Вы здесь

Федор Иванович Тютчев. II (И. С. Аксаков, 1886)

II

В 1822 году переезд из России за границу значил не то, что теперь. Это просто был временный разрыв с отечеством. Железных дорог и электрических телеграфов тогда еще и в помине не было; почтовые сообщения совершались медленно; русские путешественники были редки. Отвергнутый от России в самой ранней, нежной молодости, когда ему было с небольшим 18 лет, закинутый в дальний Мюнхен, предоставленный сам себе, Тютчев один, без руководителя, переживает на чужбине весь процесс внутреннего развития, от юности до зрелого мужества, и возвращается в Россию на водворение, когда ему пошел уже пятый десяток лет. Двадцать два года лучшей поры жизни проведены Тютчевым за границей…

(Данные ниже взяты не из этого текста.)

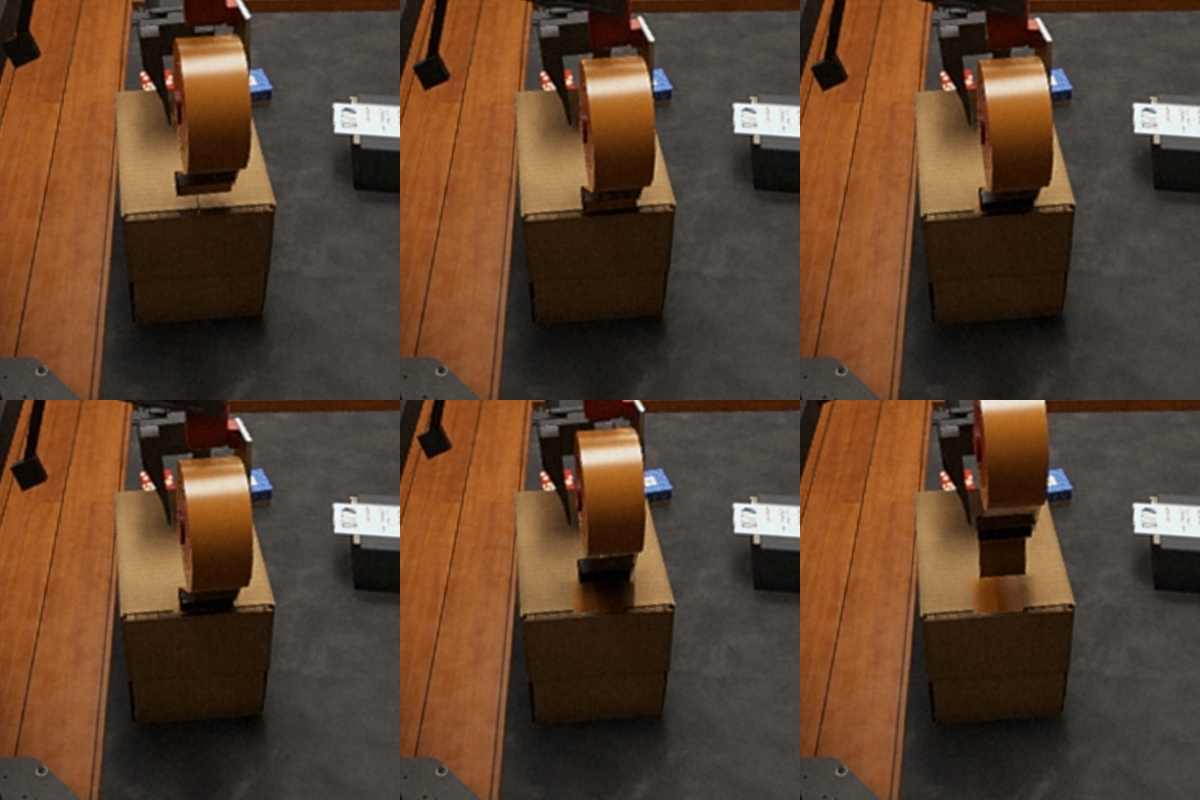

Представим же его себе одного, брошенного, чуть не мальчиком в водоворот высшего иностранного общества, окруженного всеми соблазнами большого света, искушаемого собственными дарованиями, которые тотчас же, с первого его появления в этой блестящей европейской среде, доставили ему столько сочувствия и успеха, – наконец любимого, балуемого женщинами, с сердцем, падким на увлечения, страстные, безоглядочные… Как, казалось бы, этой 18-летней юности не поддаться обольщениям тщеславия, даже гордости? Как не растратить в этом вихре суеты, в обаянии внешней жизни сокровища жизни внутренней, высшие стремления духа? Не следовало ли ожидать, что и он, подобно многим нашим поэтам, поклонится кумиру, называемому светом, приобщится его злой пустоте и в погоне за успехами принесет немало нравственных жертв в ущерб и правде, и таланту?

Но здесь-то и поражает нас своеобразность его духовной природы. Именно к тщеславию он и был всего менее склонен. Можно сказать, что в тщеславии у Тютчева был органический недостаток. Он любит свет – это правда; но не личный успех, не утехи самолюбия влекли его к свету. Он любил его блеск и красивость; ему нравилась эта театральная, почти международная арена, воздвигнутая на общественных высотах, где в роскошной сценической обстановке выступает изящная внешность европейского общежития со всей прелестью утонченной культуры; где, – во имя единства цивилизации, условных форм и приличий, – сходятся граждане всего образованного мира, как равноправная труппа актеров. Но, любя свет, всю жизнь вращаясь в свете, Тютчев ни в молодости не был, ни потом не стал «светским человеком». Соблюдая по возможности все внешние светские приличия, он не рабствовал перед ними душой, не покорялся условной светской «морали», хранил полную свободу мысли и чувства. Блеск и обаяние света возбуждали его нервы, и словно ключом било наружу его вдохновенное, грациозное остроумие. Но самое проявление этой способности не было у него делом тщеславного расчета: он сам тут же забывал сказанное, никогда не повторялся и охотно предоставлял другим авторские права на свои, нередко гениальные, изречения. Вообще, как в устном слове, точно так и в поэзии, его творчество только в самую минуту творения, не долее, доставляло ему авторскую отраду. Оно быстро, мгновенно вспыхивало и столь же быстро, выразившись в речи или в стихах, угасало и исчезало из памяти.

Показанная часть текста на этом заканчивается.